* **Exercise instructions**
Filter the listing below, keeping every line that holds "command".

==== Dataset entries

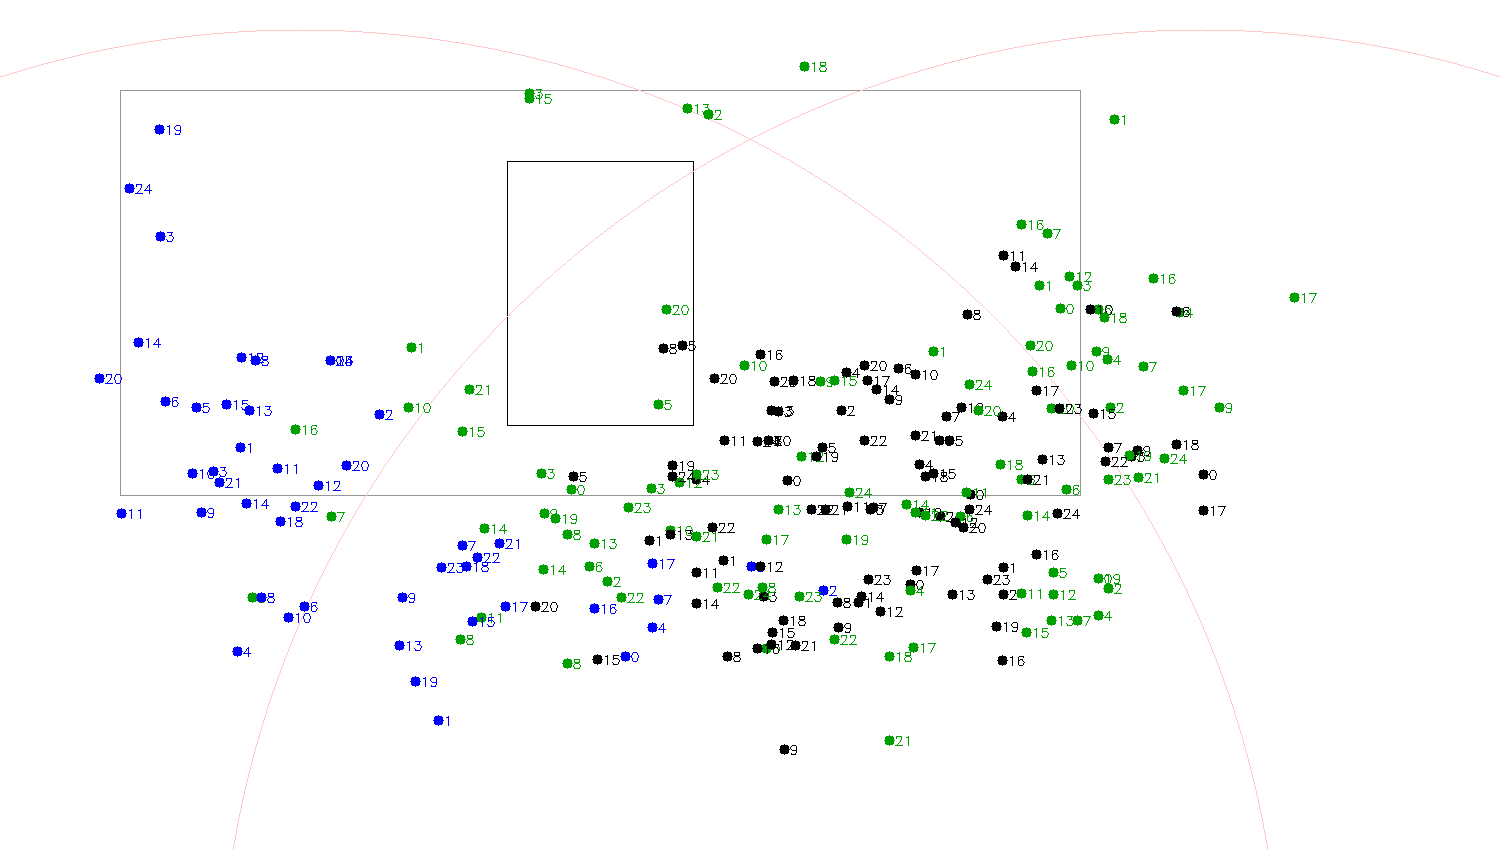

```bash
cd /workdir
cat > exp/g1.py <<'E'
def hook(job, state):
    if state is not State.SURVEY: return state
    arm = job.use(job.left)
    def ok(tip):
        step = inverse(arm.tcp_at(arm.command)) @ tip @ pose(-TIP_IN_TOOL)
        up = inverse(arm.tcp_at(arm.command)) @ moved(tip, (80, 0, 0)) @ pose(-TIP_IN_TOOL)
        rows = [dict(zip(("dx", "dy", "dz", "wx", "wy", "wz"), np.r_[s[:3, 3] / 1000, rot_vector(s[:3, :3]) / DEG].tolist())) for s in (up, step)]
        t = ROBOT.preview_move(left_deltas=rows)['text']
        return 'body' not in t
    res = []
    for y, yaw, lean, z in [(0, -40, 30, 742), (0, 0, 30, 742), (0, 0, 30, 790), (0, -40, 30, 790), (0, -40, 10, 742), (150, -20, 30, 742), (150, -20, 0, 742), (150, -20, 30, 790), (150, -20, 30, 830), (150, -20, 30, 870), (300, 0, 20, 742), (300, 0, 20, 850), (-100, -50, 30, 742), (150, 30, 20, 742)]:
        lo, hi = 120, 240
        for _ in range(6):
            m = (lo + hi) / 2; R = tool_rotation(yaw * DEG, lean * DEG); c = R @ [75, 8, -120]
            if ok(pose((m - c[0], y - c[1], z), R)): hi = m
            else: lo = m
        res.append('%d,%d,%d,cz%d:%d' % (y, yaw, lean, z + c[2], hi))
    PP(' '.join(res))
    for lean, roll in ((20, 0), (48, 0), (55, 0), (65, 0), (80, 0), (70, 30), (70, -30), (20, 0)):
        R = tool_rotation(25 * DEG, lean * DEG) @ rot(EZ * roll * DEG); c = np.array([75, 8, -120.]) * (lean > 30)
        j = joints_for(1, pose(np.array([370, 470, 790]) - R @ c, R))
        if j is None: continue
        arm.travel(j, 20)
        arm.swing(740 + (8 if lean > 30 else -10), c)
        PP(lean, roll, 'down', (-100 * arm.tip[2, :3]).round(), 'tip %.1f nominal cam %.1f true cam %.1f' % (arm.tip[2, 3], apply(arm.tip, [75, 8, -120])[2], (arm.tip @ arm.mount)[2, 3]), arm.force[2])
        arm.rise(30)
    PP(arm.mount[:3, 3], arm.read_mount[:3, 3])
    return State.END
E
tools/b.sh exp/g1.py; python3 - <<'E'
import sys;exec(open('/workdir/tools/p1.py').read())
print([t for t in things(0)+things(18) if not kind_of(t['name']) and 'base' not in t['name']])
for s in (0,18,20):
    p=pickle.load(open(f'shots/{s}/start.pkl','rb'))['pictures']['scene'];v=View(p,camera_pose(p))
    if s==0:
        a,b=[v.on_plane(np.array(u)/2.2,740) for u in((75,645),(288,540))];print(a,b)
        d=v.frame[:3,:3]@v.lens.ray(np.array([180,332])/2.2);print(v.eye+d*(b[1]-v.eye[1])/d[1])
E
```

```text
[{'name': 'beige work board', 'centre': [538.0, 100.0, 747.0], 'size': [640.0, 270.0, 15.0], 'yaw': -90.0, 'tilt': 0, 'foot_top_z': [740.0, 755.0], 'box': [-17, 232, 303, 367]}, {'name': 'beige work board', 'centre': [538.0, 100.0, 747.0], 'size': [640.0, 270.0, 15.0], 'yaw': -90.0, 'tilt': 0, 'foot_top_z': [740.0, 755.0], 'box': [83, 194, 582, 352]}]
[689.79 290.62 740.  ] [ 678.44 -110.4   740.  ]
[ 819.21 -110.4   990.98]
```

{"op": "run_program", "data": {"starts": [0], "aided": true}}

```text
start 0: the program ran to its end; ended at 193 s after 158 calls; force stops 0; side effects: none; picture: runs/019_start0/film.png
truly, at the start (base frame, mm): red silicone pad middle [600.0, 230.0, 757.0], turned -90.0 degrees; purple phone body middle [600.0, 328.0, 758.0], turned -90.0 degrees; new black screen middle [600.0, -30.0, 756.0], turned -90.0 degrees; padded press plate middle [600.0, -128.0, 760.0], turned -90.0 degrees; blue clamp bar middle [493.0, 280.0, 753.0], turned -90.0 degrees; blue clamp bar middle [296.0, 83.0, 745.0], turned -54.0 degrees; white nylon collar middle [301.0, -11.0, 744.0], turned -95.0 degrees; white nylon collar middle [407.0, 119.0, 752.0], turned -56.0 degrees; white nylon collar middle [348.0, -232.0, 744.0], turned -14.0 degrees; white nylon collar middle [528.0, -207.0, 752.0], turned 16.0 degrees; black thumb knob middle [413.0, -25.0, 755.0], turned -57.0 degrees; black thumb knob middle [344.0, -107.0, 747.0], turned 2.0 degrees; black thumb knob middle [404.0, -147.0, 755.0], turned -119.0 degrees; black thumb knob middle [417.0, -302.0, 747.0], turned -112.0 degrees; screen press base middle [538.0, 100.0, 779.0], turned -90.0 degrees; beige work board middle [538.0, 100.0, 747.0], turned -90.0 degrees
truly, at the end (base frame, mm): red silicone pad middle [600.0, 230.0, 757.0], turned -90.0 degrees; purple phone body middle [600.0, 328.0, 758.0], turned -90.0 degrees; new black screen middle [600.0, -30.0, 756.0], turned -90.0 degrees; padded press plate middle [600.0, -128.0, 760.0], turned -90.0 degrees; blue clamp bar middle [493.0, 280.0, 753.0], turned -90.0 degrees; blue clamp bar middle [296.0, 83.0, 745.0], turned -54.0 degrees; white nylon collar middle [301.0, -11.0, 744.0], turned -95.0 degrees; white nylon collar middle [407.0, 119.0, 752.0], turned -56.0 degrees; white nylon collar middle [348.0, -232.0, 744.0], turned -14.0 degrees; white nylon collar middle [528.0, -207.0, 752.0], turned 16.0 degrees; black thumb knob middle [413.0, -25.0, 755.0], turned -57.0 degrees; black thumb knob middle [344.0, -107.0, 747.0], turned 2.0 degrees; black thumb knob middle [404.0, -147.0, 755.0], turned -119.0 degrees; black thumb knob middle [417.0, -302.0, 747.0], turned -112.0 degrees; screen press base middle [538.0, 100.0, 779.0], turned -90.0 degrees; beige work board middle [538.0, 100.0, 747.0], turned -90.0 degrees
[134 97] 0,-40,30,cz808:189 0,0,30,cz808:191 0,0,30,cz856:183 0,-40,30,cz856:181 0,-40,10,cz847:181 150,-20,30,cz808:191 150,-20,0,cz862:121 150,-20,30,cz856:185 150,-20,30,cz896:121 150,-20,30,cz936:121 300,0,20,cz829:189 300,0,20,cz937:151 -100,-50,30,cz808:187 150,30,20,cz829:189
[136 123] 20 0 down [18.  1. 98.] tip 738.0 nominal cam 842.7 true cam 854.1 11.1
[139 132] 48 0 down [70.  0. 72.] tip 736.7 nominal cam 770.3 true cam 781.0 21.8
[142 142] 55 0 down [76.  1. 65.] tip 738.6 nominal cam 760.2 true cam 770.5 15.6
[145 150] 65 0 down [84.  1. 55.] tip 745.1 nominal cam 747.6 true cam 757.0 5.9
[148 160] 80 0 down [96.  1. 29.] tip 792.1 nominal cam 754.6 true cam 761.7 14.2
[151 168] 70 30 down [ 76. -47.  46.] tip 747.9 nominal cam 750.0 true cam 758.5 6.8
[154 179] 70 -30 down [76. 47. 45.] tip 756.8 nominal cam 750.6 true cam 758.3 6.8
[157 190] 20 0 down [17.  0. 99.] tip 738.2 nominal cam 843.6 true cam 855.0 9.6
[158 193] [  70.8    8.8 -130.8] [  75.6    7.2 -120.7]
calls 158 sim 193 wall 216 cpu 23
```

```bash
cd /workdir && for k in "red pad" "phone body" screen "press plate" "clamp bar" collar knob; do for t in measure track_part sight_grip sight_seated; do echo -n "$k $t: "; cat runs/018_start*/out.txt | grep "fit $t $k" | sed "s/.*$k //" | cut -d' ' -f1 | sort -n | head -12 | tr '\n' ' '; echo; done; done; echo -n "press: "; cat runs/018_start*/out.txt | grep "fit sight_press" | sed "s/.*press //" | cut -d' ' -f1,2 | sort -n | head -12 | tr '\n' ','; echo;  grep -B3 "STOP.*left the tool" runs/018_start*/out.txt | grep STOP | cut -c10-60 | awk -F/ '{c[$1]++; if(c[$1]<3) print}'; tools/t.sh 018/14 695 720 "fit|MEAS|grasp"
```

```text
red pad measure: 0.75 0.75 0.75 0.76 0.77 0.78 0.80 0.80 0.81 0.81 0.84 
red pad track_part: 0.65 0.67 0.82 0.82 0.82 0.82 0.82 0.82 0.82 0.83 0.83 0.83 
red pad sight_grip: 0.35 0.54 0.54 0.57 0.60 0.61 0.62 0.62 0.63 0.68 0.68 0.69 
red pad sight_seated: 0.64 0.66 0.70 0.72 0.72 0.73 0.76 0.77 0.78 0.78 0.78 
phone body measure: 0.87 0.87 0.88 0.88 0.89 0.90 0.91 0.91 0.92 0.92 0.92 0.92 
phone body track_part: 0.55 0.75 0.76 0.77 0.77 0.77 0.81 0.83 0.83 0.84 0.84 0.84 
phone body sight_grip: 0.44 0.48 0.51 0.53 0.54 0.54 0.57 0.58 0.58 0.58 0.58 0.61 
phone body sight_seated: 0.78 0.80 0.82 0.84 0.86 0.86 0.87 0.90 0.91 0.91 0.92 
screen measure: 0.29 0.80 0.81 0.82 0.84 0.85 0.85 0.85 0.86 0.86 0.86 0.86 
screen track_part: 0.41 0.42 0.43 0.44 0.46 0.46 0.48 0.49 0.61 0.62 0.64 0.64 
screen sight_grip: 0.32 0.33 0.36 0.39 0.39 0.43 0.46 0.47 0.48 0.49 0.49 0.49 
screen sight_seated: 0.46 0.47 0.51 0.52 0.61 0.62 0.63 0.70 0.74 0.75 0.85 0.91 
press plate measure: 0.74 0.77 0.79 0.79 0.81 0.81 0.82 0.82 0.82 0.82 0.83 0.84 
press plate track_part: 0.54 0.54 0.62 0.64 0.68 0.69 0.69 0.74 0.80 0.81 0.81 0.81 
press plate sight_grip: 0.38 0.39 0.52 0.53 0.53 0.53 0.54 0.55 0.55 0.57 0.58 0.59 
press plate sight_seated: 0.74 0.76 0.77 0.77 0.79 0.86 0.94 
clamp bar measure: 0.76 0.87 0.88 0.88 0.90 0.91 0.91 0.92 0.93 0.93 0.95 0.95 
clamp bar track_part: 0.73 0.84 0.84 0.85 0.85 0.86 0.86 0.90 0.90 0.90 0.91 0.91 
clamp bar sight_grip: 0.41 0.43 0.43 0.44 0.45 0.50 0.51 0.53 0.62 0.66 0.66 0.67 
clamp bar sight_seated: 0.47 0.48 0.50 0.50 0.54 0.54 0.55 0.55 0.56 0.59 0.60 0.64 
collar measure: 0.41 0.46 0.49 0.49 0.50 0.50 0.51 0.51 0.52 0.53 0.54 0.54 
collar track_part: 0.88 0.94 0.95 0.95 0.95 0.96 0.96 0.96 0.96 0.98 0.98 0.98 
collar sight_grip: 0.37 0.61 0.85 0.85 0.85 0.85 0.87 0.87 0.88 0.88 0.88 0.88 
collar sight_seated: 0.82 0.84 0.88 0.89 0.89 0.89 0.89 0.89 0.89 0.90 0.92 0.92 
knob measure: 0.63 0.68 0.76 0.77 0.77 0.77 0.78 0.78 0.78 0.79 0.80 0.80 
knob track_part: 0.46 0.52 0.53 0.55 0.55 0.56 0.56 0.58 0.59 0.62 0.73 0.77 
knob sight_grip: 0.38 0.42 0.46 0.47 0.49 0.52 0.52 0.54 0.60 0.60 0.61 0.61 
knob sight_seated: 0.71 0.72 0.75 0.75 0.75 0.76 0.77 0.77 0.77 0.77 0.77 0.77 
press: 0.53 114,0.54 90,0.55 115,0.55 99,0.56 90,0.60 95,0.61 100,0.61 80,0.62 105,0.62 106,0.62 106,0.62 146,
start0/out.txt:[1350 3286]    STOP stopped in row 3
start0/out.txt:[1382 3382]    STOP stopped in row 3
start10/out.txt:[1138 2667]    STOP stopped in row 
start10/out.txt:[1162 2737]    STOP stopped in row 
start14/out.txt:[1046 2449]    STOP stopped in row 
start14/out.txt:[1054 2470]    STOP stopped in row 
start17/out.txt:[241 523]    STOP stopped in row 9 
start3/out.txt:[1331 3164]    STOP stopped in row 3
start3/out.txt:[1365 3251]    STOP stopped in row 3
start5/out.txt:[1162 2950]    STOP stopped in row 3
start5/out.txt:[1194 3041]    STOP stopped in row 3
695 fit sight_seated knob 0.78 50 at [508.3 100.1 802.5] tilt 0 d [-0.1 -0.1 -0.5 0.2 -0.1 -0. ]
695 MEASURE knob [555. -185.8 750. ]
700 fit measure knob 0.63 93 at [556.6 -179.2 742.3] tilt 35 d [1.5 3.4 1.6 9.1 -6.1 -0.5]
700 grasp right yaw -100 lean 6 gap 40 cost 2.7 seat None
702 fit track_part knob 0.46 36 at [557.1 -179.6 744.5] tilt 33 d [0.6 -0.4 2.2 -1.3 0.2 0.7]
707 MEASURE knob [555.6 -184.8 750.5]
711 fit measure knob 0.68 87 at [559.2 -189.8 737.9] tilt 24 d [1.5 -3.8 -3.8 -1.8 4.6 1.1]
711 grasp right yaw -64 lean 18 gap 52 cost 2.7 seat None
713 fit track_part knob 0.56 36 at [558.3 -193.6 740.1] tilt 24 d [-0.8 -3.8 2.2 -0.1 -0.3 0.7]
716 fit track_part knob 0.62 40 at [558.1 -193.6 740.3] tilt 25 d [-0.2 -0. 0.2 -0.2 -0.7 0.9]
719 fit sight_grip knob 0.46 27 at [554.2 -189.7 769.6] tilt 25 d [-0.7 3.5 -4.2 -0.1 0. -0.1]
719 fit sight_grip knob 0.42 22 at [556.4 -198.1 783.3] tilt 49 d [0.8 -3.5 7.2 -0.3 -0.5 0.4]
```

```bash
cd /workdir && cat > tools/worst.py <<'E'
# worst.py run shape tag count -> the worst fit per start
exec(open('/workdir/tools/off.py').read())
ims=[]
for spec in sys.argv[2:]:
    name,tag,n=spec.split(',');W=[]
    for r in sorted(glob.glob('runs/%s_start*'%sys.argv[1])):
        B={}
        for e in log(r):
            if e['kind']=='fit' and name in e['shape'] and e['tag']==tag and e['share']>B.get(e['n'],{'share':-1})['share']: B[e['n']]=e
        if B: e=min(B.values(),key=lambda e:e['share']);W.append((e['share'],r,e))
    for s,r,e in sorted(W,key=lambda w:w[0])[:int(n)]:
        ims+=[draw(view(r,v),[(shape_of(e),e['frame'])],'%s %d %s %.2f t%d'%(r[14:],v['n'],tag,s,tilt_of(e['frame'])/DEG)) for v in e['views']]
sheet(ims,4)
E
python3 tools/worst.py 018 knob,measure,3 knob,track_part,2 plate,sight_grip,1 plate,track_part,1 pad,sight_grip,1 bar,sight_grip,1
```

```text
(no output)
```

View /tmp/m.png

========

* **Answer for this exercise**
        step = inverse(arm.tcp_at(arm.command)) @ tip @ pose(-TIP_IN_TOOL)
        up = inverse(arm.tcp_at(arm.command)) @ moved(tip, (80, 0, 0)) @ pose(-TIP_IN_TOOL)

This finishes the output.